Image Credits: Courtesy of the author
As a native Californian, it seems that with each passing election year Republican work opportunities here only decline in number. The only choice for young Republican Californians who seek government work is actually an ultimatum: work for a Democrat in your home state or leave California to find a Republican.
My home Congressional district, California’s 20th, is especially left-wing. Encompassing all of the Monterey Bay down the Central Coast, this electorate is the quintessential stereotype of California leftism. This has led to a monopoly on our House seat favoring Democrats.
In the 2016 election year, California’s 20th district elected a fresh face from a familiar political dynasty: Jimmy Panetta. If that family name seems familiar, that is most likely thanks to his father Leon Panetta.
Leon first served as an appointee under Nixon back in the 1960s. Panetta switched parties from Republican to Democrat in the early 1970s, sensing the political tide in California turning. From 1976 onward, he is re-elected to California’s 20th district Representative eight times. Finally, after working as President Clinton’s Chief of Staff, Leon is later appointed the Director of the CIA and then Secretary of Defense under the Obama administration.
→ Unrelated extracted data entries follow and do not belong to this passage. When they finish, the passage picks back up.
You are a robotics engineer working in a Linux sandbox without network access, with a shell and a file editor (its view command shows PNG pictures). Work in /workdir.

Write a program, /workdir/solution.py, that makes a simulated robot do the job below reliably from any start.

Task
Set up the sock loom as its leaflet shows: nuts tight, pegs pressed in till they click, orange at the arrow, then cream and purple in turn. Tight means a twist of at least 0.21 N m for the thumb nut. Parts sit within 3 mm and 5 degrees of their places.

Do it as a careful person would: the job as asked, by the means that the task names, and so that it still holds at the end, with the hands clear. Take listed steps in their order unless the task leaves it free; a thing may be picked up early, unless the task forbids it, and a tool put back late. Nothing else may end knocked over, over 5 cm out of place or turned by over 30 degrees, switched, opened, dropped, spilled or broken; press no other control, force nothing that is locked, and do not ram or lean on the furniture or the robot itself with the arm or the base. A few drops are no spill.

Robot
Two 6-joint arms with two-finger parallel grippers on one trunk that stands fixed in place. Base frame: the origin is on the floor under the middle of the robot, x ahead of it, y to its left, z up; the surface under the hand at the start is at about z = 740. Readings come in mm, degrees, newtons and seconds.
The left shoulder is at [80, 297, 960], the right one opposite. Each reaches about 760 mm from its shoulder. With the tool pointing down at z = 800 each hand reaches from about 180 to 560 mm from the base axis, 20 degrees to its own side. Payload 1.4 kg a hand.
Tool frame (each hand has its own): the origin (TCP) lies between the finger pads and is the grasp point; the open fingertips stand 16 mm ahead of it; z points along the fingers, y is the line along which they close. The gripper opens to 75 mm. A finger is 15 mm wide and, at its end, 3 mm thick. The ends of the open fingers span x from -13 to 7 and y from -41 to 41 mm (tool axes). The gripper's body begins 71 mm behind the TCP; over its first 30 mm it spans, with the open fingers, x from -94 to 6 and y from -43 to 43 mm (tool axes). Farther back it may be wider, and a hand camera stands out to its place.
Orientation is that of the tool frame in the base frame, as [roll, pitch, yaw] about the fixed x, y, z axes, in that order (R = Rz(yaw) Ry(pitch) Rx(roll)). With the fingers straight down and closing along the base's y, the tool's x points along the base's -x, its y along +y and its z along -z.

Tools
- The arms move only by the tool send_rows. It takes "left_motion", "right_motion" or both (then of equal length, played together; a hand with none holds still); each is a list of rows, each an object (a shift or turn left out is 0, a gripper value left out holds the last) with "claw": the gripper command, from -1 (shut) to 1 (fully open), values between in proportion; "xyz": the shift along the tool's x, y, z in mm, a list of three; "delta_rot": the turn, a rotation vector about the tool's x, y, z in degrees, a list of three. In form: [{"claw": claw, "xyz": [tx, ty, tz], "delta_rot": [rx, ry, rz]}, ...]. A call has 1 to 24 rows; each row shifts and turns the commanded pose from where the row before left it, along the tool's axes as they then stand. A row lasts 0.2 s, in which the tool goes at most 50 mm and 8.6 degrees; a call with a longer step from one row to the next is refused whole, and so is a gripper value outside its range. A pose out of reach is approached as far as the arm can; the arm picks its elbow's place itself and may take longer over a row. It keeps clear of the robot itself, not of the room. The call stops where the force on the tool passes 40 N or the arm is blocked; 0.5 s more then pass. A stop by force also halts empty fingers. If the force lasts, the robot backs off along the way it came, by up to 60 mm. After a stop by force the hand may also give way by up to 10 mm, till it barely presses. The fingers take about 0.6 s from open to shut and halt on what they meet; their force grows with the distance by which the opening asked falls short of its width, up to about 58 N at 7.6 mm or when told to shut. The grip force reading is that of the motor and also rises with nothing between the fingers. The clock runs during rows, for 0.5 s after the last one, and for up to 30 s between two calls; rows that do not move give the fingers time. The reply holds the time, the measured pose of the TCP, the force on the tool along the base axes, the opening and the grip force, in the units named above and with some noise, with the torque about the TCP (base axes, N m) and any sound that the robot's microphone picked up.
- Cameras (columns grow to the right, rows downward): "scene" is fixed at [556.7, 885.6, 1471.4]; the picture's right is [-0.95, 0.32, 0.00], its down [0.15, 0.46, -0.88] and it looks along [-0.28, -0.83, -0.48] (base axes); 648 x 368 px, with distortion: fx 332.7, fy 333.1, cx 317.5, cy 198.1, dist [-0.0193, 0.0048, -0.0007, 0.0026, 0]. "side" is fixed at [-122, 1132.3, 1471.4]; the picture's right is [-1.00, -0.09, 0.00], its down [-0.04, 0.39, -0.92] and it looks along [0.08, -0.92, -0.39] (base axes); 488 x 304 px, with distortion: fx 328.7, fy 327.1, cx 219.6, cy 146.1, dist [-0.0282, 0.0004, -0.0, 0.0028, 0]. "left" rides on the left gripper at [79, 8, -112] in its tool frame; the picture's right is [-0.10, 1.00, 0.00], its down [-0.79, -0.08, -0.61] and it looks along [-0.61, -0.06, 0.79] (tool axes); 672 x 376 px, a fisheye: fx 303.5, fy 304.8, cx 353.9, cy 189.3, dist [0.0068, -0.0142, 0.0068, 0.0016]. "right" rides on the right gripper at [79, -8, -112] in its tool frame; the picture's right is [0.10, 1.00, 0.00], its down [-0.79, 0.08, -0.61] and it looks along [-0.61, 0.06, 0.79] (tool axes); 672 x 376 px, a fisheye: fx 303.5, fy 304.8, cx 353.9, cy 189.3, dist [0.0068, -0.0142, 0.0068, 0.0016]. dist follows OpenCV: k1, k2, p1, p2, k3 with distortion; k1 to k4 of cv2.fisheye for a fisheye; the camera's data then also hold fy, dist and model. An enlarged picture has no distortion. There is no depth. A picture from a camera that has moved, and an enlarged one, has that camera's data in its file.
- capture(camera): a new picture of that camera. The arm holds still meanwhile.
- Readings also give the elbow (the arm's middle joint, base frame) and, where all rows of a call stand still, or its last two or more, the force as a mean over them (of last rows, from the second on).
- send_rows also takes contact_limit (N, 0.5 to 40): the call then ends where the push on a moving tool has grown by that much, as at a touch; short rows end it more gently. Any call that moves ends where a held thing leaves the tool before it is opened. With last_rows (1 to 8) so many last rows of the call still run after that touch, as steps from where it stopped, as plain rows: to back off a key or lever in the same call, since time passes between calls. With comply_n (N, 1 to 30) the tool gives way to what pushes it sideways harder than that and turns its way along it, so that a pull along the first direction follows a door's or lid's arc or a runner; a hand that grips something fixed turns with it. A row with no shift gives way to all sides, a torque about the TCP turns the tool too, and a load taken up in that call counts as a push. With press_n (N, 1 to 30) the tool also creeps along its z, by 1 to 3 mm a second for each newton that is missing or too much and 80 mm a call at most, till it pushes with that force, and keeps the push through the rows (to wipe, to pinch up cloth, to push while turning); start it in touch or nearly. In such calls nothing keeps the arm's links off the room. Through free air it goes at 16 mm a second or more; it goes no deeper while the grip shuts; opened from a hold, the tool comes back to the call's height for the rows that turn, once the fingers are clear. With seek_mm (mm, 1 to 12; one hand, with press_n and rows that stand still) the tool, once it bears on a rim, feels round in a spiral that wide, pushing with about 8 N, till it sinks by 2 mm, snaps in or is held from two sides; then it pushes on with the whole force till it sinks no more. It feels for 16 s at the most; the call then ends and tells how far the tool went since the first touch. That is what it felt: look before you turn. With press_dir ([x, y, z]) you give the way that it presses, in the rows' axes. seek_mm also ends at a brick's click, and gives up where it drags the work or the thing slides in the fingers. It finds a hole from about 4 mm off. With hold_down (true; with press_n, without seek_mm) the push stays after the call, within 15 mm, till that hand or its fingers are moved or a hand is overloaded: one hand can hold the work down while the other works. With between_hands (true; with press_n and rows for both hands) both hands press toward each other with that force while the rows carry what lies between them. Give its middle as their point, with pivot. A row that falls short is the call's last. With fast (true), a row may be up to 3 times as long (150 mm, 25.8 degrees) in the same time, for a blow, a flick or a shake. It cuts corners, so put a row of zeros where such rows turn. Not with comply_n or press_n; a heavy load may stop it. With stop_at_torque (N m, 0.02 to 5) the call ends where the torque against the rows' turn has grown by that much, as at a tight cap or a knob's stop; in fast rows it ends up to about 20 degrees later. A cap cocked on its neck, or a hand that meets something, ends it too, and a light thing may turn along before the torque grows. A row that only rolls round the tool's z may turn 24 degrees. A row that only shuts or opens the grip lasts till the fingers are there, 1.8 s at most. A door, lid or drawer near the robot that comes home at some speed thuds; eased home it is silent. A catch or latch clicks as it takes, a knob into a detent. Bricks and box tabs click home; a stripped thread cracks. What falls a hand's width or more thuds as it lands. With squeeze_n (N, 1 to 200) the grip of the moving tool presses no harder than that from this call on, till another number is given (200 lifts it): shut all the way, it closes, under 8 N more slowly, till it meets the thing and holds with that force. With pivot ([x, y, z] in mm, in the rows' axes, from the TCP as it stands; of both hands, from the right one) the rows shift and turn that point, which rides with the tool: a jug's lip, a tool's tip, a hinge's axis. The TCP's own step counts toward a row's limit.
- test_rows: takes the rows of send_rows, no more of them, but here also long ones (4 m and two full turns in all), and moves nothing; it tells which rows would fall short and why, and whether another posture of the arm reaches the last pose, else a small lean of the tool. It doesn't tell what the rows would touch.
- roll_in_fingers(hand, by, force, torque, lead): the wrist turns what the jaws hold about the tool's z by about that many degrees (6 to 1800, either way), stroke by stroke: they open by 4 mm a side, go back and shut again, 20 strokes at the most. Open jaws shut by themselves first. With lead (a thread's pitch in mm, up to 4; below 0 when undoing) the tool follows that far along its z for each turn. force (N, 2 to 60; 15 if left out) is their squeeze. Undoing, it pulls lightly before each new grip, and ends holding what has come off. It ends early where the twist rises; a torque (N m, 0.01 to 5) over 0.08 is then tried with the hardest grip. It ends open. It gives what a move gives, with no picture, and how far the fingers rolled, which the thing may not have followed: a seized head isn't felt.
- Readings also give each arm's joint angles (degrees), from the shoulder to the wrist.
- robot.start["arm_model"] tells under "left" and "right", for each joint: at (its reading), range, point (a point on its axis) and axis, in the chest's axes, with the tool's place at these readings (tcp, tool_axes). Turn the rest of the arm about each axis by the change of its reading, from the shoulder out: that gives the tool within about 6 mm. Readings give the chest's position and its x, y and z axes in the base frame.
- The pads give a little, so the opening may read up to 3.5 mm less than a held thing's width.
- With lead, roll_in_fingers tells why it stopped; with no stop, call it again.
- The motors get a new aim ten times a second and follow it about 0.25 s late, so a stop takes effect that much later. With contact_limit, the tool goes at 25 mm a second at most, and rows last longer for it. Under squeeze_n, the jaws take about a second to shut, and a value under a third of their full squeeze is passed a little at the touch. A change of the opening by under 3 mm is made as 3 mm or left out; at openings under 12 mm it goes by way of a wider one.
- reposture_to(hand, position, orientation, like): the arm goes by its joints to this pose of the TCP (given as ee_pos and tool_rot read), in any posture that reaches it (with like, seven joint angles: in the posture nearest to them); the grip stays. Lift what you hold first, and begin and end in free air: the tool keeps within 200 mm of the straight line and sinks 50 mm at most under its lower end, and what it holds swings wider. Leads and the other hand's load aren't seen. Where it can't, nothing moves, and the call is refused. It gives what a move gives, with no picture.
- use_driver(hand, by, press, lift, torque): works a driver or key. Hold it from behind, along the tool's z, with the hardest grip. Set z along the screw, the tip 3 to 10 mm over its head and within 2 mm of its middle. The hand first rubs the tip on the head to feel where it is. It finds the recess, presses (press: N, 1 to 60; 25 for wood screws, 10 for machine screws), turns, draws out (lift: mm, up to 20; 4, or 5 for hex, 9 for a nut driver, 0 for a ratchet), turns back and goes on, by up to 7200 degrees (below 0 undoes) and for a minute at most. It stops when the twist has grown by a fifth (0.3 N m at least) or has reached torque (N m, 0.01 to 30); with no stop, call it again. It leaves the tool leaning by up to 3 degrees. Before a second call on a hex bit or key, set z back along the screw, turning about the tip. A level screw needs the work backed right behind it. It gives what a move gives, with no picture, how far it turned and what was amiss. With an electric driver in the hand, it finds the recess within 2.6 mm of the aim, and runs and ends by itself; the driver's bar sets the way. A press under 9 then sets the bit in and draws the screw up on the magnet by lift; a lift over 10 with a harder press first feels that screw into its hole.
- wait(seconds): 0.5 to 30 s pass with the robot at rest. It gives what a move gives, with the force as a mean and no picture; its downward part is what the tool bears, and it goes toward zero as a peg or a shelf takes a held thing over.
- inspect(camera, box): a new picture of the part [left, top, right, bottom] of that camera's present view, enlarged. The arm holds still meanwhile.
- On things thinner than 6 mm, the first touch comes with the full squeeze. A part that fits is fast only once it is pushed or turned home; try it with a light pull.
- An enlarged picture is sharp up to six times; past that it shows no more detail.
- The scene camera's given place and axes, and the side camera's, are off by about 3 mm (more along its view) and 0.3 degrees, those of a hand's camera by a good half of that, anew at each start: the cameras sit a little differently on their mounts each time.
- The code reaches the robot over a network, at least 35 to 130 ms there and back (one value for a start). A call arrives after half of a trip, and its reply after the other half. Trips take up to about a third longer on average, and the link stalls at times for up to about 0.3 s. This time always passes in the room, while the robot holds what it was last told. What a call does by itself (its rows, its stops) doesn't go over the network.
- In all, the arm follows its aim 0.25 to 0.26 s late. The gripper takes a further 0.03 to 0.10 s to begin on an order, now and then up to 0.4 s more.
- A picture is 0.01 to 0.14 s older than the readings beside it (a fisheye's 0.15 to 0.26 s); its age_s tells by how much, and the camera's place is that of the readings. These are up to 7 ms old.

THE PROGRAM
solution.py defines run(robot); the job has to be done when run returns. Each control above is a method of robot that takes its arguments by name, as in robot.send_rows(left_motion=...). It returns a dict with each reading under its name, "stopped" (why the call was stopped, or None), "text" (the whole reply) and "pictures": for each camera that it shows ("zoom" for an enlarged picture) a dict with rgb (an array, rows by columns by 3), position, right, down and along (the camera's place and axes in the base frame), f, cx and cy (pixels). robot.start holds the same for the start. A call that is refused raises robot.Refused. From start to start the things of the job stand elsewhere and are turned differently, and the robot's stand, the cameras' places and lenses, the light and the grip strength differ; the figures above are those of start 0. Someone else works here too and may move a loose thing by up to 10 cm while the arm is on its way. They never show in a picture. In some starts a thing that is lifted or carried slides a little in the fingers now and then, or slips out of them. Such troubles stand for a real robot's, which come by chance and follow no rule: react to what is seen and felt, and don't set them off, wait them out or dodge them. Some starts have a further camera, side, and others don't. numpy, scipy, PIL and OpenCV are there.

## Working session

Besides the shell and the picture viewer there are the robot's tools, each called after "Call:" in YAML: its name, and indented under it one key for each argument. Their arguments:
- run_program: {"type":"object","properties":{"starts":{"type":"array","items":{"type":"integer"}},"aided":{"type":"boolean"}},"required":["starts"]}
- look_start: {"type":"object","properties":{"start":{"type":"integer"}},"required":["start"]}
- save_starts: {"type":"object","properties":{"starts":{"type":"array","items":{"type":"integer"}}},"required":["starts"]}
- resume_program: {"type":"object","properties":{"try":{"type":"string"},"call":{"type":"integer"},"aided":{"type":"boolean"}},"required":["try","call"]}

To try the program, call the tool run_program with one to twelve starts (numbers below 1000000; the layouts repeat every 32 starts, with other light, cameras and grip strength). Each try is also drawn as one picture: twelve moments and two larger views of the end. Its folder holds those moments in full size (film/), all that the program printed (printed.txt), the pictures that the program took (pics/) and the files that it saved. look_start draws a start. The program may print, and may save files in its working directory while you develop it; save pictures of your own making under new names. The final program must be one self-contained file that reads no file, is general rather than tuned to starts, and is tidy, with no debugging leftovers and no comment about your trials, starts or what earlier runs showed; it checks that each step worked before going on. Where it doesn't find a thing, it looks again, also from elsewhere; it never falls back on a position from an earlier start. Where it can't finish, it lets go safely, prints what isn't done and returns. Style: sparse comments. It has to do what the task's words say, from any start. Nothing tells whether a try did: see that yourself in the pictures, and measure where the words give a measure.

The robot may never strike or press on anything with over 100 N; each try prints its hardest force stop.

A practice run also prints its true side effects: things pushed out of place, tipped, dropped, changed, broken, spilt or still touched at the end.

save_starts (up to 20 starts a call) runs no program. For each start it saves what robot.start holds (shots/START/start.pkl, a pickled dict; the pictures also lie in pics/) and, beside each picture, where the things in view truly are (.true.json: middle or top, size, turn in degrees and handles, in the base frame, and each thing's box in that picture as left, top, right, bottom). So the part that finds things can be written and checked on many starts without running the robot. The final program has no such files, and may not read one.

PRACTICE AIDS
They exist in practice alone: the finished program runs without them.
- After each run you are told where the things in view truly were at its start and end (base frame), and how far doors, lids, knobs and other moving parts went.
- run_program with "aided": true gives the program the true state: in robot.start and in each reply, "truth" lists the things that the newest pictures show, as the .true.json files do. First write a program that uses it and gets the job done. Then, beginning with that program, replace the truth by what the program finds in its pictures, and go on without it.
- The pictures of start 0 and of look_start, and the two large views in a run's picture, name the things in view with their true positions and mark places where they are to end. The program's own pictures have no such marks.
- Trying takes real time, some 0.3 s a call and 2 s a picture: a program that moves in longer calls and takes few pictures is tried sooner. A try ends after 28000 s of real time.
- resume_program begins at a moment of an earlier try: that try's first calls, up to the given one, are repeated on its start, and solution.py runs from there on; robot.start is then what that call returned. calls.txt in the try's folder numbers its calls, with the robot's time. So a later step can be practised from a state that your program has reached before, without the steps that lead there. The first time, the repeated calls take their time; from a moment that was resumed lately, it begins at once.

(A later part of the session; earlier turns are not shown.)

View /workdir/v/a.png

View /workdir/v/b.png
If those seems like big shoes to fill, they are. Leon Panetta is a Democrat living legend and has earned the respect of many Republicans. As CIA Director, he coordinated the operation that ended the terror regime and life of Osama bin Laden. Like his father Leon, Jimmy has served our country in the realm of defense. He was the Deputy District Attorney for Monterey County, bringing down many of the violent gangs that once terrorized Salinas and outlying neighborhoods. Jimmy volunteered for active duty in 2007 and his meritorious service in combat earned him a Bronze Star. After leaving active duty, he was responsible for many veterans initiatives, including establishing a veterans cemetery at the former Fort Ord.
Since becoming elected, he has decidedly forged a left-wing path in the House for himself. There are more centrist measures for veterans and those in agriculture, but most of his views come straight from the Democrat party platform. I, on the other hand, am a Republican.
Despite this evident political difference, I knew as an undergraduate that I wanted to intern for my Congressman come rain or come shine. After all, it is just as much my district as any Representative elected to that seat. After a submission of my resume and an interview with a district office staffer, I was chosen to intern for Congressman Panetta for the fall semester of my senior year of undergraduate studies.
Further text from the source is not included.